Students enrolled in organic chemistry set aside 10 hours per week for lecture and lab, not including the required pre-lab and post-lab write-ups.
Ian Coley, a Weinberg sophomore taking the course, said he sometimes does not get out of lab until 8 p.m. and still has to do homework for other classes. When he suggested to a member of the Associated Student Government that these lab components should be worth additional credit, he found out the academic committee was already working toward this goal.
This initiative, which could apply to students like Coley, would make it possible to receive credit for the lab component of certain science courses.
“This class is unrelenting,” Coley said. “It’s important that it be reflected in our transcript the amount of time and work we put into these classes.”
Currently, certain science courses require a lecture component and a lab component, taught in different locations by separate professors. Lab is required, and lab grades are averaged into each student’s grade for the course as a whole.

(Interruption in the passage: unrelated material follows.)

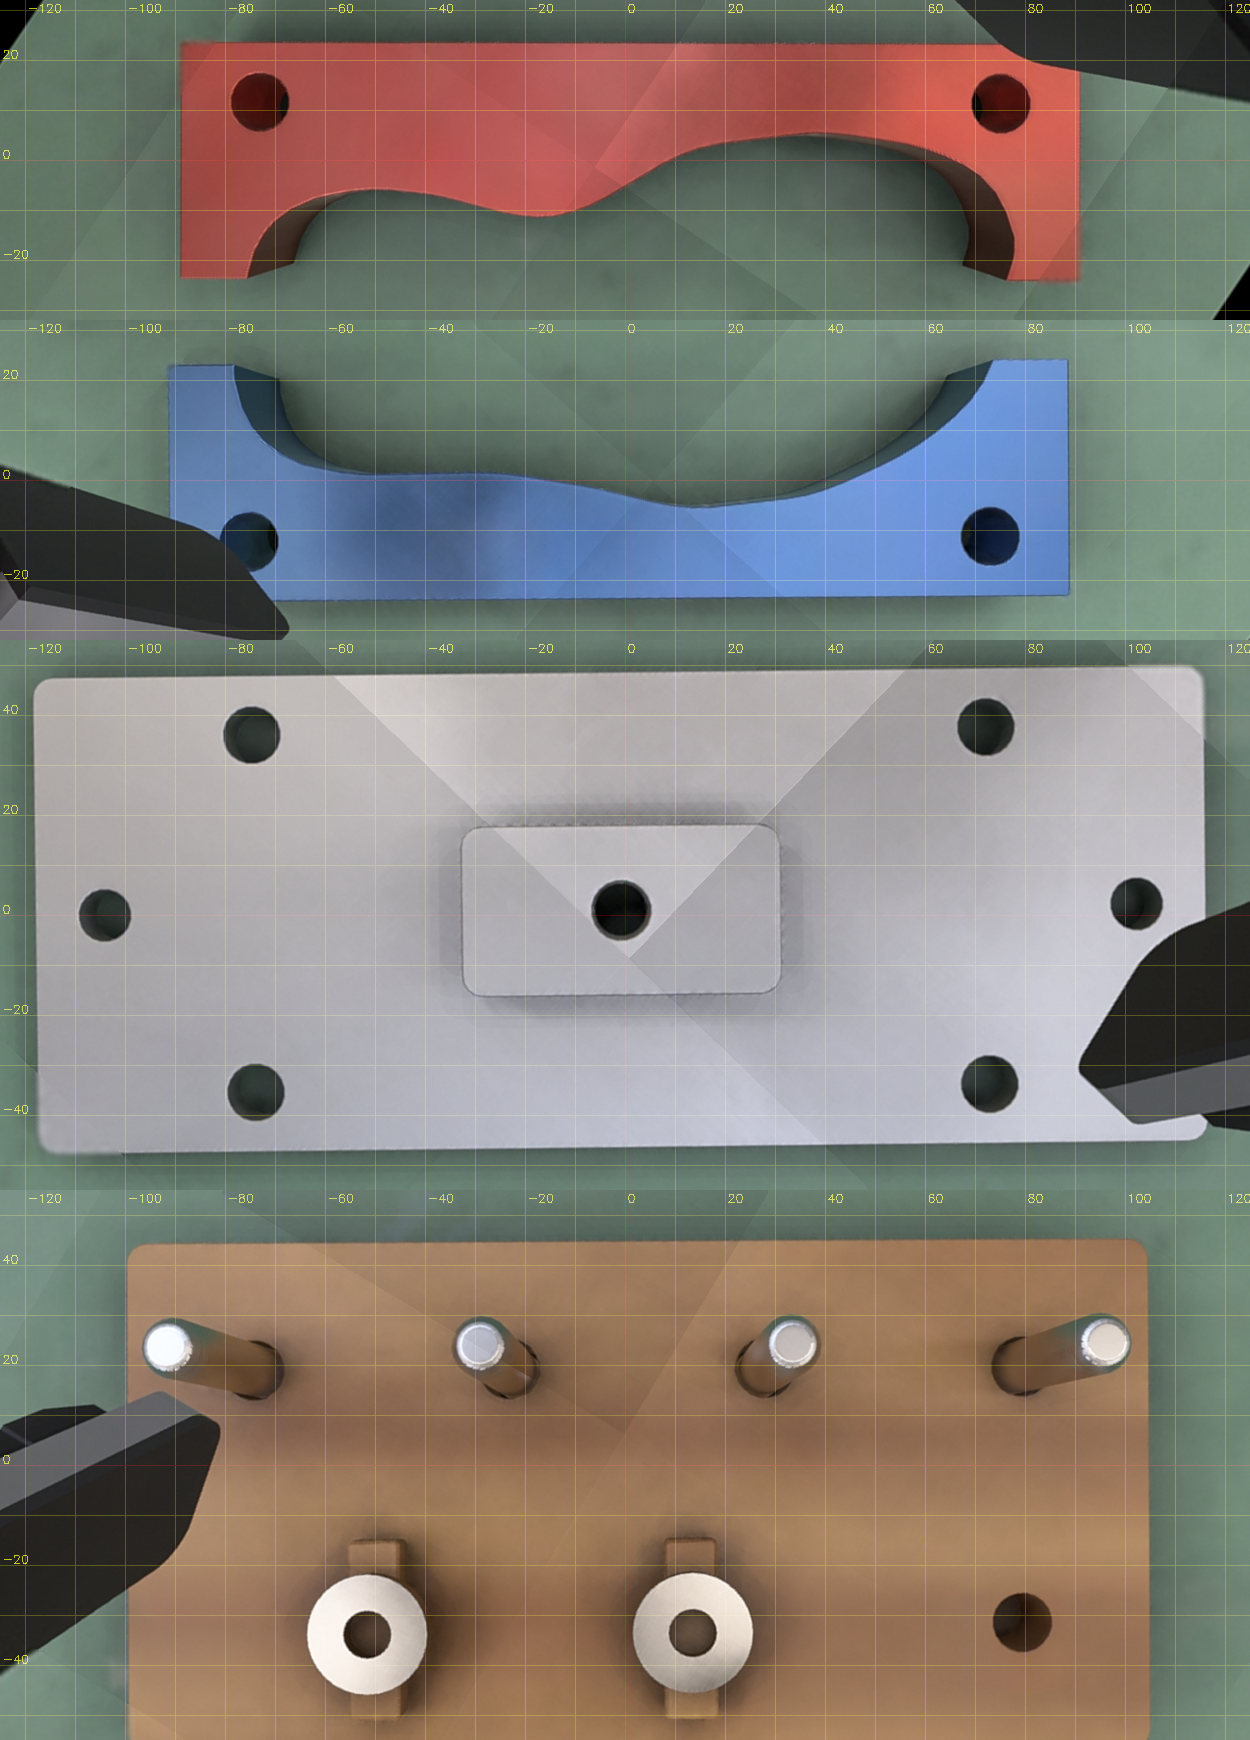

Gabby Daniels, ASG’s academic vice president, said the optimal result would be for the lab component to become its own course and account for one-third or half of a credit in addition to the lecture grade.
Daniels raised the issue to ASG’s Committee on Academic Affairs during Fall Quarter, and it is now in the preliminary stage of development. While most committee members were in favor of separating the two course components, Daniels said some students may worry about how the change would affect their grade point average.
“Some people who do well in lab but do worse in lecture might want their lab grade to put more weight into their overall lecture grade,” said Daniels, a Weinberg junior.
The committee plans to work with the science departments that require lab components to poll student interest, Daniels said. If little resistance is met, she said, committee members will present the idea to professors, department chairs and eventually the deans of each affected department.
Arthur Schmidt, director of undergraduate labs for physics and astronomy, said he thinks the initiative has a good chance of being well-received. He said he is personally in favor of a weighting change.
“They definitely deserve more credit,” Schmidt said. “It’s extra time, and it’s a very intense time because the students are actually doing experiments and thinking right there, and so it’s not like a lecture where you’re passively receiving information.”
Coley, who is not part of ASG but is volunteering to help with the project, said he has been researching the top-25 schools in the nation to compare their lab systems to NU’s. So far he said he has found Yale University, California Institute of Technology, Washington University in St. Louis and the University of Notre Dame all give credit for undergraduate lab time.
At Caltech, students receive one credit for every hour they spend in the lab each week, and the course is listed separately on the transcript. Avin Andrade, a sophomore majoring in chemical engineering at Caltech, said these credits will count toward his graduation requirements.
“I truthfully like doing the research regardless of whether or not I get credit,” Andrade said. “But it is nice, and eventually I may have to take one less class because of it.”
Daniels said the process could get complicated because many students in the McCormick School of Engineering and Applied Sciences also take classes in the Weinberg College of Arts and Sciences, so more officials will need to be contacted.
Anne Dong, a McCormick freshman in the biomedical engineering program, is currently on the Biology 210 track which requires a four-hour lab in the winter and five-hour lab in the spring.
“The lab is basically an entire class on its own,” Dong said. “We’re learning about something completely different. I think it definitely should count for half credit.”